Capital Punishment and Criticism of Garrison

May 17, 1844

Brother Kurtz, a clergyman and editor of Lutheran Observer, is here quoted:
‘A number of individuals, with Mr. Garrison at their head, have been petitioning the Massachusetts Legislature to abolish capital punishment, and, in case their prayer should be denied, they ask that the gallows be erected near a meeting house, that the execution take place on the Sabbath day, and that the minister be the executioner’  We give the foregoing to show where this notorious individual has got to. What will be his next step, time alone will tell.”

Capital Punishment

January 3, 1845

A meeting held at which Garrison and others resolve to petition the legislature to “abolish capital punishment in this Commonwealth”.  Includes the following:  ” Resolved,  That it is among the glorious objects of Christianity to save men’s lives, not to destroy them – to abolish the gallows and every other instrument of inhumanity, as well as war and slavery – to reclaim the criminal and not to ruin him – to overcome evil with good , and not to extract eye for eye, or tooth for tooth, or life for life.”

Wrongful execution

February 7, 1845

Under the heading, Foreign Intelligence, a notice about a man who now confesses to a murder for which another was executed.  “This is not the first time, by many hundreds, that the innocent has suffered, instead of the guilty, in this awful and irrevocable manner.  Down with the gallows!”

Wrongful Executions

June 13, 1845 

 From the Providence Republican Herald, there is an unsigned letter to the Editor. ”I have always been an advocate for the infliction of Capital Punishment for the crime of murder, but I must say, the deplorable use made of the law recently, has entirely changed my mind on the subject.  Since the philanthropists of England have undertaken an examination of the subject, they have ascertained that more than one hundred and fifty have been executed in England, within a few years, who have been proved innocent after their death …… you may say there is not the same danger in our country; but, sir, the danger is becoming great here …..”

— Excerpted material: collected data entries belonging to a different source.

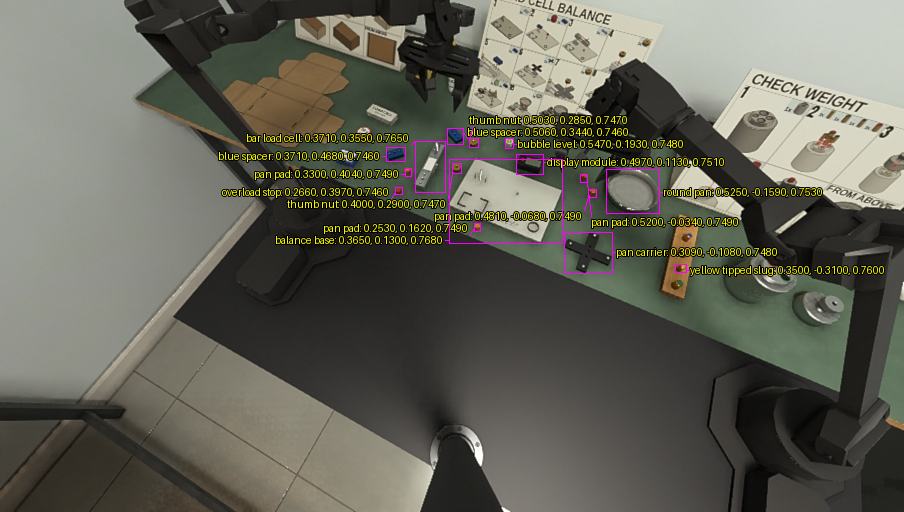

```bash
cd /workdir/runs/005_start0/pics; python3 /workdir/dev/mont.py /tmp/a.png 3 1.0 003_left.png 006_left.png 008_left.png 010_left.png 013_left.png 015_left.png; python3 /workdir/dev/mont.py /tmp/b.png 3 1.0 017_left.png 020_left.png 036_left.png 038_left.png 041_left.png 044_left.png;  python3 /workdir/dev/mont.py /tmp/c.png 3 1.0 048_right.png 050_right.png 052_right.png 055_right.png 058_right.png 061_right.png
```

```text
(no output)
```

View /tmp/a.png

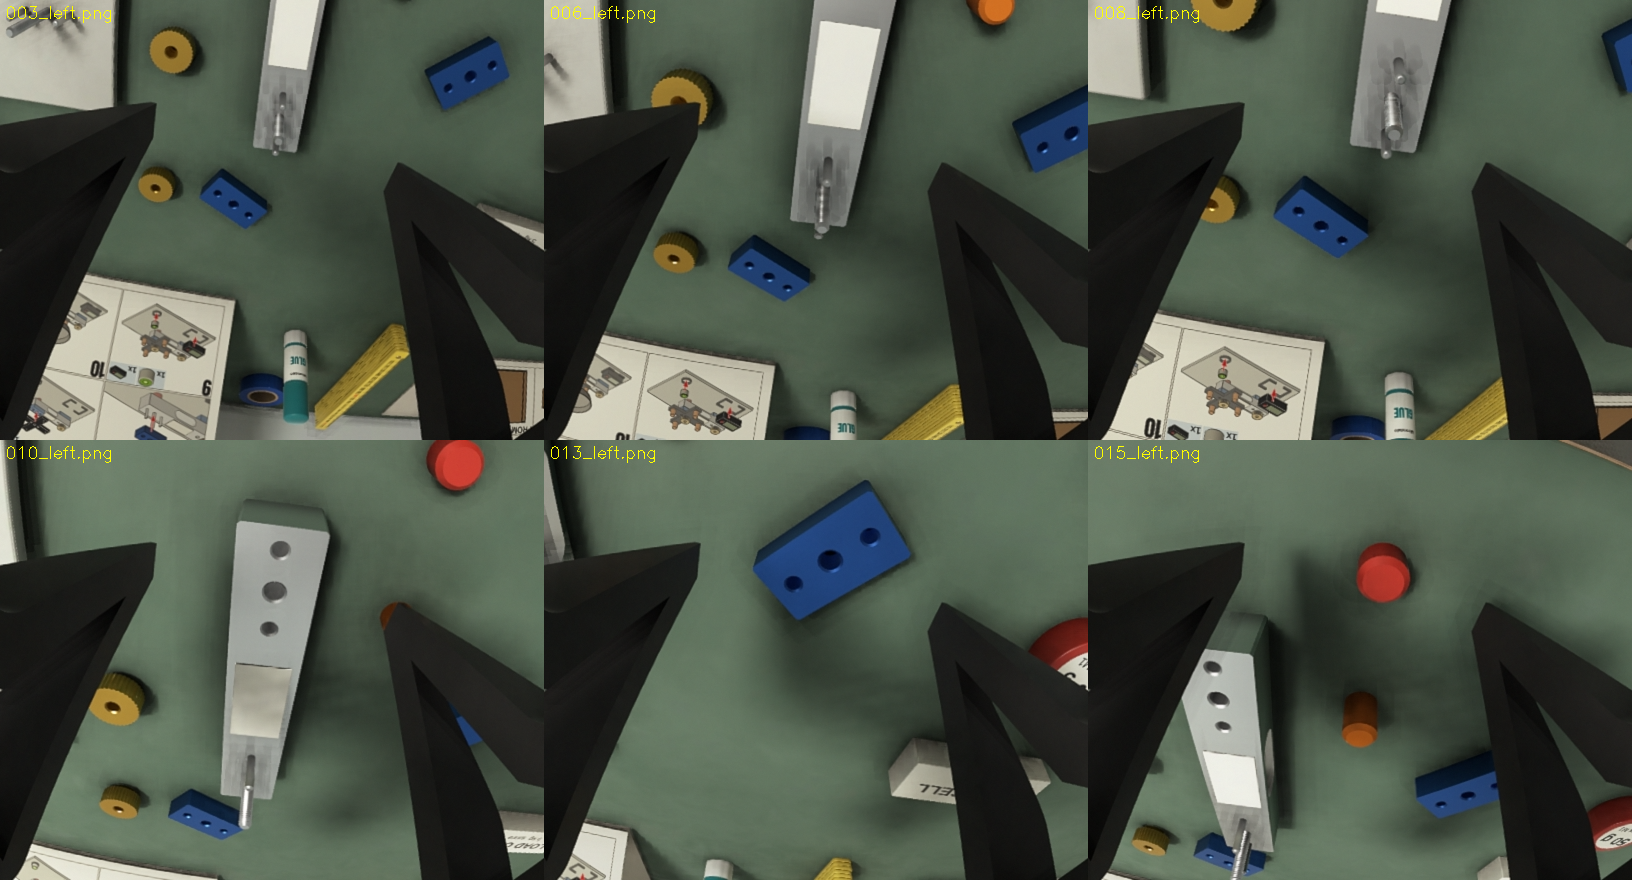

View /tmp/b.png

First Anniversary of Society to Abolish Capital Punishment

January 9, 1846

Here is notice of the FIRST ANNIVERSARY OF THE MASSACHUSETTS SOCIETY FOR THE ABOLITION OF CAPTIAL PUUNISHMENT, to be held on the 14th of January in Washington Hall, under the Boston Museum.

Capital Punishment

March 30, 1849

Under the title Shall He Be Hung?, here is an article about Washington Goode, a “colored man, a sailor,  … under sentence of death”….noted is a petition to the Governor for the commutation of the sentence …signatures include Samuel May,  Ellis Gray Loring, Wendell Phillips, H. I. Bowditch, James Freeman Clarke, J. A. Andrew.   The signers claim that the evidence of his guilt is circumstantial, and of flimsy character…that  many mistakes have been made, and they also make an appeal that “no good can spring from such an example” because he is “ignorant, friendless, degraded”.

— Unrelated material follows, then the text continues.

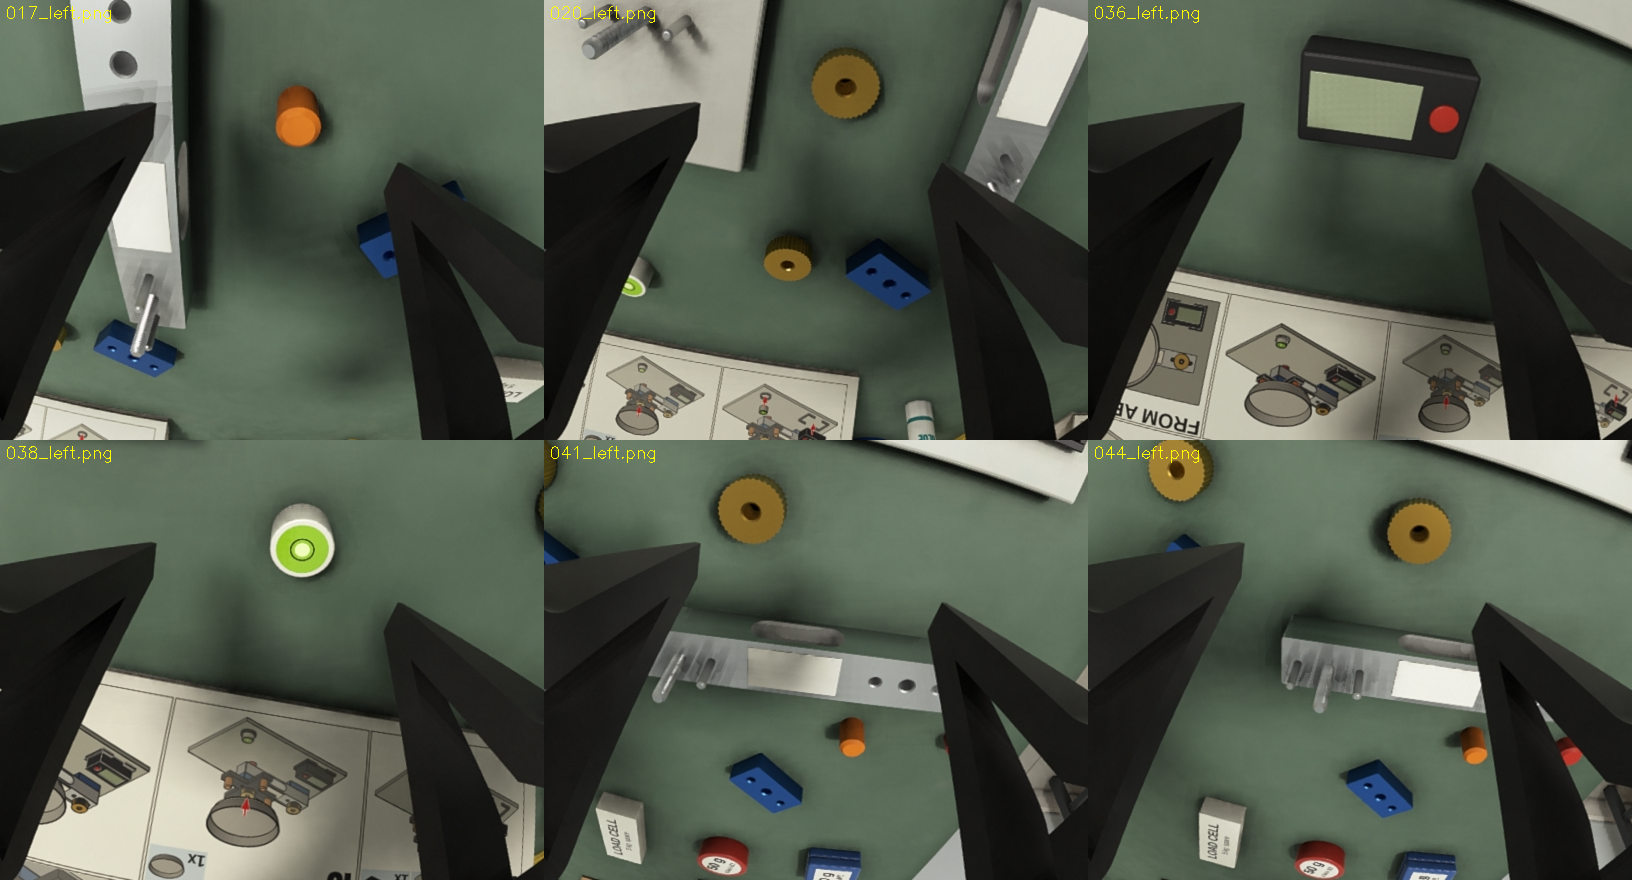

Capital Punishment and Goode

April 13, 1849

A report from the N.W. Washingtonian of an enthusiastic meeting at Tremont Temple, at which about five hundred people signed a petition for Goode’s repreve  The article includes a strong statement favoring correction rather then execution as the better way to assure the safety of the community.  “Shall we be safer then to hang Washington Goode?  No. So far as security is concerned, he can be safely kept in prison.  So far as the example is concerned, the community justly fear the hanging, and require that it shall be in private. Its only effect upon the vicious will be to brutalize them, and sharpen their appetite for blood. If Goode shall be hung, we are all safer previous to the deed being committed, than we shall be afterward.   But there is one other consideration, the reformation of the criminal himself.  We never should lose sight of this. In securing this, we secure the safety of the community, and the abstract ends of justice….”

Petitions for Abolition of Capital Punishment

April 20, 1849

Here is a listing, submitted by J. M. Spear, of fifty-nine towns from which 5119
petitions have been collected, and forwarded to the legislature.

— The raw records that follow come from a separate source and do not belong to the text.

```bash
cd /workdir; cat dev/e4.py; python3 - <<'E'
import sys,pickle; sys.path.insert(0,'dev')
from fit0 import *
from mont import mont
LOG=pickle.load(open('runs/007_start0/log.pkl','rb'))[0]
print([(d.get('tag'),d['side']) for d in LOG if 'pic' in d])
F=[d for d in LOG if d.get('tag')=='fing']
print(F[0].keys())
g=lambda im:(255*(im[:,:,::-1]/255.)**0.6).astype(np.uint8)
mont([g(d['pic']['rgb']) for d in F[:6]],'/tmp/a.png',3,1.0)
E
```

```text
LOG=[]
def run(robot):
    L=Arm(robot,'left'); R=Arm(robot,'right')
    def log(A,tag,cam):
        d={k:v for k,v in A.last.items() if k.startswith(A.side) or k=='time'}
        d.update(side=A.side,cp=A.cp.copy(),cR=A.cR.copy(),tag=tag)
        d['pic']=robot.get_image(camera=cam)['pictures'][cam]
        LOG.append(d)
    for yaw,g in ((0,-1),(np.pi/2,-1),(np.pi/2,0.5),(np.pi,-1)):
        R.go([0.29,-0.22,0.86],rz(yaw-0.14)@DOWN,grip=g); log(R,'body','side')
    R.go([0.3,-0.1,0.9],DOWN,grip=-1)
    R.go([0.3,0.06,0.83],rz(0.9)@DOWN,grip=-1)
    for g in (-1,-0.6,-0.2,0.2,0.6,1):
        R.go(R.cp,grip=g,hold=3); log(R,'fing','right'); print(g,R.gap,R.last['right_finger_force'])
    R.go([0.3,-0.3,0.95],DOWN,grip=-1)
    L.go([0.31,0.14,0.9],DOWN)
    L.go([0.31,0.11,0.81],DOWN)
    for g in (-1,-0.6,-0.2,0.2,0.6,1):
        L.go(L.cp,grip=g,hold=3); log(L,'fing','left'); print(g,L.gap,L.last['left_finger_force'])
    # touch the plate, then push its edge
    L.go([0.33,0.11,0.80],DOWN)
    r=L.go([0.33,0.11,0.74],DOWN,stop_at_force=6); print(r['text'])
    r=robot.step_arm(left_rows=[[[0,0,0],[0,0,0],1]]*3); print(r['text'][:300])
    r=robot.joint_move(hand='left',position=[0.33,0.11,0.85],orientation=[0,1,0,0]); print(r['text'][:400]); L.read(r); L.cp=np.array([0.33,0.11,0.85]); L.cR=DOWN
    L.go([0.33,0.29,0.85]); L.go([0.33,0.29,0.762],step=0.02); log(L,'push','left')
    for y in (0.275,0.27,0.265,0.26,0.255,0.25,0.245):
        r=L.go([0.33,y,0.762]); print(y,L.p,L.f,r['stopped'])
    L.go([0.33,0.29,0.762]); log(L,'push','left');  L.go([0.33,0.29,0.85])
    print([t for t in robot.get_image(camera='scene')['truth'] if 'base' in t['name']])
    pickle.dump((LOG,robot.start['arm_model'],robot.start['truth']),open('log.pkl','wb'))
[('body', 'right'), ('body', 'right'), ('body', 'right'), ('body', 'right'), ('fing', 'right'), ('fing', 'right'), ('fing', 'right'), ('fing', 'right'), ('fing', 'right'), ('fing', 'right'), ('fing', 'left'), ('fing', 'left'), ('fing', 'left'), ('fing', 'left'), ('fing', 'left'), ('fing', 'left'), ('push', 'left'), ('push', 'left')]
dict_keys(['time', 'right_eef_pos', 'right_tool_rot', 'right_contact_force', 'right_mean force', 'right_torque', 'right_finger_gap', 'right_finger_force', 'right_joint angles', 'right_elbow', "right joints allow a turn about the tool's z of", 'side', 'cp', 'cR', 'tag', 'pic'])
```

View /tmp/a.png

The Abolition of Capital Punishment

June 1, 1849

The same issue has a notice of a public meeting to be held in the Melodeon, to take into consideration the hanging of Goode, “and to effect the abolition of capital punishment in this Commonwealth in all cases”.

Abolition of Capital Punishment

April 12, 1850

John M. Spear writes to Garrison, informing him of the number of people who have signed petitions to the Massachusetts legislature, advocating the Abolition of Capital Punishment. He lists 59 towns, indicating the number of people in each town who signed, a total of 5,618 people.  He indicates that he has been informed that an additional petition, from Nantucket, included twelve hundred signatures.